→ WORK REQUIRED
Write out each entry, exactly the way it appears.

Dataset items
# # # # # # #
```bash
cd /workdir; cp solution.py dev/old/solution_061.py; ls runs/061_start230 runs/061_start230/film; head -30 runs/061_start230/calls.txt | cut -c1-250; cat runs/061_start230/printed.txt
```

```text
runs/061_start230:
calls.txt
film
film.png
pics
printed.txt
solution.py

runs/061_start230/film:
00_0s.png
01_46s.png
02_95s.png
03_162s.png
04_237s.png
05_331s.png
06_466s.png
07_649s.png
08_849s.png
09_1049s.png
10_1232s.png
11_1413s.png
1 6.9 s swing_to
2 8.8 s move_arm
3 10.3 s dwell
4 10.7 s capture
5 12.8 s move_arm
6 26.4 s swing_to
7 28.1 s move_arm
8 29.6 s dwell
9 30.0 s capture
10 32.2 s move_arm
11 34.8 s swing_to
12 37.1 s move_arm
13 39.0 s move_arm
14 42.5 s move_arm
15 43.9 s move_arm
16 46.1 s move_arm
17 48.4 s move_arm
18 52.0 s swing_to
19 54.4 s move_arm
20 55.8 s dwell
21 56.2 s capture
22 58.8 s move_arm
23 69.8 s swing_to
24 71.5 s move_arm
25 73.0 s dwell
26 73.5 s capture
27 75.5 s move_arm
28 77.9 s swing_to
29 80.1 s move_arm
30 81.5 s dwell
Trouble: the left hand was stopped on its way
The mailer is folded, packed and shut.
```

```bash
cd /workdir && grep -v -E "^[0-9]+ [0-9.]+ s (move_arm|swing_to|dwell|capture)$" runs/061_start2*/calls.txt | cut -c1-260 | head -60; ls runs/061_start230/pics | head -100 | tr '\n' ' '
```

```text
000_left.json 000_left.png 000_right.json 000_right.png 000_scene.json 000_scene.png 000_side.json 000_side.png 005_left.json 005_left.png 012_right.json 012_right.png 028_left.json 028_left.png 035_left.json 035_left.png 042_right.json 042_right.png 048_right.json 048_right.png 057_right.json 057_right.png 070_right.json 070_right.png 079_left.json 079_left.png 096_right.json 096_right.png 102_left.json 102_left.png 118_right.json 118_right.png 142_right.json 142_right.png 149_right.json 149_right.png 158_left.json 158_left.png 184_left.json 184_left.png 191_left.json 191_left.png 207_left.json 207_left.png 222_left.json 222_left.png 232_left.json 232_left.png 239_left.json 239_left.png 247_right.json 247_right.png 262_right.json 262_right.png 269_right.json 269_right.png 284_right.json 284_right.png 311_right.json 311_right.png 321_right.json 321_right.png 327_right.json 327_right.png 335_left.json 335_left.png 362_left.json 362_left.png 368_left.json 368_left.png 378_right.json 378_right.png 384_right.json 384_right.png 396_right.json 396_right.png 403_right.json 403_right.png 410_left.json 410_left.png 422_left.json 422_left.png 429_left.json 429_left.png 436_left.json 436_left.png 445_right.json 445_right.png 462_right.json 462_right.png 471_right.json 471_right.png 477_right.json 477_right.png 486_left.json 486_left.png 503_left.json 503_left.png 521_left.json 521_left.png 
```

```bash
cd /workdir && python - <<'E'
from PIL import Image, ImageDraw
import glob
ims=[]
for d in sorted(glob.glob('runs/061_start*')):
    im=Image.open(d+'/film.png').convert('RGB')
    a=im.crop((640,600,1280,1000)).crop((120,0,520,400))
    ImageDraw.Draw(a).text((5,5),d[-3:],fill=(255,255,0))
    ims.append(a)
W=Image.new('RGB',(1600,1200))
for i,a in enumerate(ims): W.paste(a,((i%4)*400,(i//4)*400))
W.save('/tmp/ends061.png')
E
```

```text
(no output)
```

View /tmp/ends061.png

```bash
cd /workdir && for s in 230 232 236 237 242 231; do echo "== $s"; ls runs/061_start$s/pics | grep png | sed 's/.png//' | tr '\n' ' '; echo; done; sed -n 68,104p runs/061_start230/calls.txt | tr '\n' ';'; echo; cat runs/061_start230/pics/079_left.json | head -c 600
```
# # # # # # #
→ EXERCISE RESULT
```bash
cd /workdir; cp solution.py dev/old/solution_061.py; ls runs/061_start230 runs/061_start230/film; head -30 runs/061_start230/calls.txt | cut -c1-250; cat runs/061_start230/printed.txt
```

```text
runs/061_start230:
calls.txt
film
film.png
pics
printed.txt
solution.py

runs/061_start230/film:
00_0s.png
01_46s.png
02_95s.png
03_162s.png
04_237s.png
05_331s.png
06_466s.png
07_649s.png
08_849s.png
09_1049s.png
10_1232s.png
11_1413s.png
1 6.9 s swing_to
2 8.8 s move_arm
3 10.3 s dwell
4 10.7 s capture
5 12.8 s move_arm
6 26.4 s swing_to
7 28.1 s move_arm
8 29.6 s dwell
9 30.0 s capture
10 32.2 s move_arm
11 34.8 s swing_to
12 37.1 s move_arm
13 39.0 s move_arm
14 42.5 s move_arm
15 43.9 s move_arm
16 46.1 s move_arm
17 48.4 s move_arm
18 52.0 s swing_to
19 54.4 s move_arm
20 55.8 s dwell
21 56.2 s capture
22 58.8 s move_arm
23 69.8 s swing_to
24 71.5 s move_arm
25 73.0 s dwell
26 73.5 s capture
27 75.5 s move_arm
28 77.9 s swing_to
29 80.1 s move_arm
30 81.5 s dwell
Trouble: the left hand was stopped on its way
The mailer is folded, packed and shut.
```

```bash
cd /workdir && grep -v -E "^[0-9]+ [0-9.]+ s (move_arm|swing_to|dwell|capture)$" runs/061_start2*/calls.txt | cut -c1-260 | head -60; ls runs/061_start230/pics | head -100 | tr '\n' ' '
```

```text
000_left.json 000_left.png 000_right.json 000_right.png 000_scene.json 000_scene.png 000_side.json 000_side.png 005_left.json 005_left.png 012_right.json 012_right.png 028_left.json 028_left.png 035_left.json 035_left.png 042_right.json 042_right.png 048_right.json 048_right.png 057_right.json 057_right.png 070_right.json 070_right.png 079_left.json 079_left.png 096_right.json 096_right.png 102_left.json 102_left.png 118_right.json 118_right.png 142_right.json 142_right.png 149_right.json 149_right.png 158_left.json 158_left.png 184_left.json 184_left.png 191_left.json 191_left.png 207_left.json 207_left.png 222_left.json 222_left.png 232_left.json 232_left.png 239_left.json 239_left.png 247_right.json 247_right.png 262_right.json 262_right.png 269_right.json 269_right.png 284_right.json 284_right.png 311_right.json 311_right.png 321_right.json 321_right.png 327_right.json 327_right.png 335_left.json 335_left.png 362_left.json 362_left.png 368_left.json 368_left.png 378_right.json 378_right.png 384_right.json 384_right.png 396_right.json 396_right.png 403_right.json 403_right.png 410_left.json 410_left.png 422_left.json 422_left.png 429_left.json 429_left.png 436_left.json 436_left.png 445_right.json 445_right.png 462_right.json 462_right.png 471_right.json 471_right.png 477_right.json 477_right.png 486_left.json 486_left.png 503_left.json 503_left.png 521_left.json 521_left.png 
```

```bash
cd /workdir && python - <<'E'
from PIL import Image, ImageDraw
import glob
ims=[]
for d in sorted(glob.glob('runs/061_start*')):
    im=Image.open(d+'/film.png').convert('RGB')
    a=im.crop((640,600,1280,1000)).crop((120,0,520,400))
    ImageDraw.Draw(a).text((5,5),d[-3:],fill=(255,255,0))
    ims.append(a)
W=Image.new('RGB',(1600,1200))
for i,a in enumerate(ims): W.paste(a,((i%4)*400,(i//4)*400))
W.save('/tmp/ends061.png')
E
```

```text
(no output)
```

View /tmp/ends061.png

```bash
cd /workdir && for s in 230 232 236 237 242 231; do echo "== $s"; ls runs/061_start$s/pics | grep png | sed 's/.png//' | tr '\n' ' '; echo; done; sed -n 68,104p runs/061_start230/calls.txt | tr '\n' ';'; echo; cat runs/061_start230/pics/079_left.json | head -c 600
```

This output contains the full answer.